Saint-Nazaire, ville industrielle aux bateaux géants et autres industries

Parmi elle, Airbus. Multinationale à l’activité peu appréciée des écologistes, elle s’est bien sûr bâti sur la sous-traitance de sous-traitance, permettant de déléguer certains travaux... Et les contraintes juridiques qui vont avec.

Un exemple de ces dernières années est l’utilisation du Chrome VI, composé contenu dans le chromate de strontium, interdit depuis 2019 par l’Union Européenne (directive Reach).
Ce composé est combattu par de fantastiques associations de riveraines, qui fournissent un travail très pointu, et que nous tentons de soutenir, ou d’amplifier leur combat.
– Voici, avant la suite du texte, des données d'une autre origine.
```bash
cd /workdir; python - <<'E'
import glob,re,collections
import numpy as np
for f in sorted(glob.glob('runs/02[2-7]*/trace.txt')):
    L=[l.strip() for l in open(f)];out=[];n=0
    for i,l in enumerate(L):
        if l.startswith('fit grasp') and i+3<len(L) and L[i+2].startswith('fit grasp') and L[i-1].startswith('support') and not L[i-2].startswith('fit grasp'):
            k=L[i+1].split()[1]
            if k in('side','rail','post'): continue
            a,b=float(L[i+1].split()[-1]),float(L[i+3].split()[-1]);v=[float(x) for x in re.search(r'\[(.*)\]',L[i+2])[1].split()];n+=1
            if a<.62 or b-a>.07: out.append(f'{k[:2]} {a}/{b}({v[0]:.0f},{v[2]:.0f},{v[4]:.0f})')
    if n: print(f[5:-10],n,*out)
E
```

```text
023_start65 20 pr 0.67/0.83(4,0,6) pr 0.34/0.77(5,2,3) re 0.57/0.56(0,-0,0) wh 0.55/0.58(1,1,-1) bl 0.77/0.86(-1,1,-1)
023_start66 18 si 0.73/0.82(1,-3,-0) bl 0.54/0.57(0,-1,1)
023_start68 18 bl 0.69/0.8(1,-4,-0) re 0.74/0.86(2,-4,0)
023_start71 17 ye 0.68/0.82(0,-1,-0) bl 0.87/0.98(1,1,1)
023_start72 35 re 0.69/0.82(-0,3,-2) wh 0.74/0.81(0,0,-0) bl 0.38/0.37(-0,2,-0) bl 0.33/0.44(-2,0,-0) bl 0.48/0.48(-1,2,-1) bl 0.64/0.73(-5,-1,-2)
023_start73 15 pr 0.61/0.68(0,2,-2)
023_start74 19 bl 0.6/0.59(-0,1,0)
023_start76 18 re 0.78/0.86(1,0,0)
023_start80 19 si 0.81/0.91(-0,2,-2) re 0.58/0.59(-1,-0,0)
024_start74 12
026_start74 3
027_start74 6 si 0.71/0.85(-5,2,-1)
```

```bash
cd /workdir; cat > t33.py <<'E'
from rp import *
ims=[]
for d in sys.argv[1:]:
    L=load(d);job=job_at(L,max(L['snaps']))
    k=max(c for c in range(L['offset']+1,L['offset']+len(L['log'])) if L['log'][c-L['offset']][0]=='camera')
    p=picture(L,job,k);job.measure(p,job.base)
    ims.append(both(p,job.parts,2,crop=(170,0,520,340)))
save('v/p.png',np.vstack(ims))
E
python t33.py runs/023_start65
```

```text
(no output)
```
Ce composé est utilisé par Rabas Protec, filiale de Rabas, client exclusif de Stelia, filiale d’Airbus (ça va, vous suivez ?). À l’origine, Rabas est une famille de Méan Penhoët, mais l’entreprise a été revendue en 2018.

C’est donc une enquête publique pour une nouvelle chaîne de montage qui est en cours, et sur lequel le conseil municipal doit donner son avis.

En 2017, c’était sur Stelia que le conseil devait donner son avis. Les élues EELV avaient alors réussi à convaincre la majorité d’émettre des réserves à l’avis favorable et la majorité nous avait convaincu d’émettre un avis favorable avec ces réserves.

Bref, un beau compromis où nous donnions un avis favorable mais il fallait que des solutions industrielles soient trouvées pour remplacer le Chrome VI d’ici 2019, date effective de l’interdiction de la molécule (cela faisait quelques années que l’interdiction à venir était connue).

Et nous voilà en 2020, le chrome VI est toujours utilisé, et ce n’est que quelques jours avant le conseil qu’un article de presse sur Rabas annonce que oui, il existe un produit qui pourrait remplacer le chrome VI, mais il faut encore faire des tests, voyez-vous.

Nous sommes donc au conseil municipal, avec l’intention de bien structurer nos oppositions : protection de l’environnement, risque d’inondation, de la santé des riveraines, des travailleurses, la responsabilité d’Airbus.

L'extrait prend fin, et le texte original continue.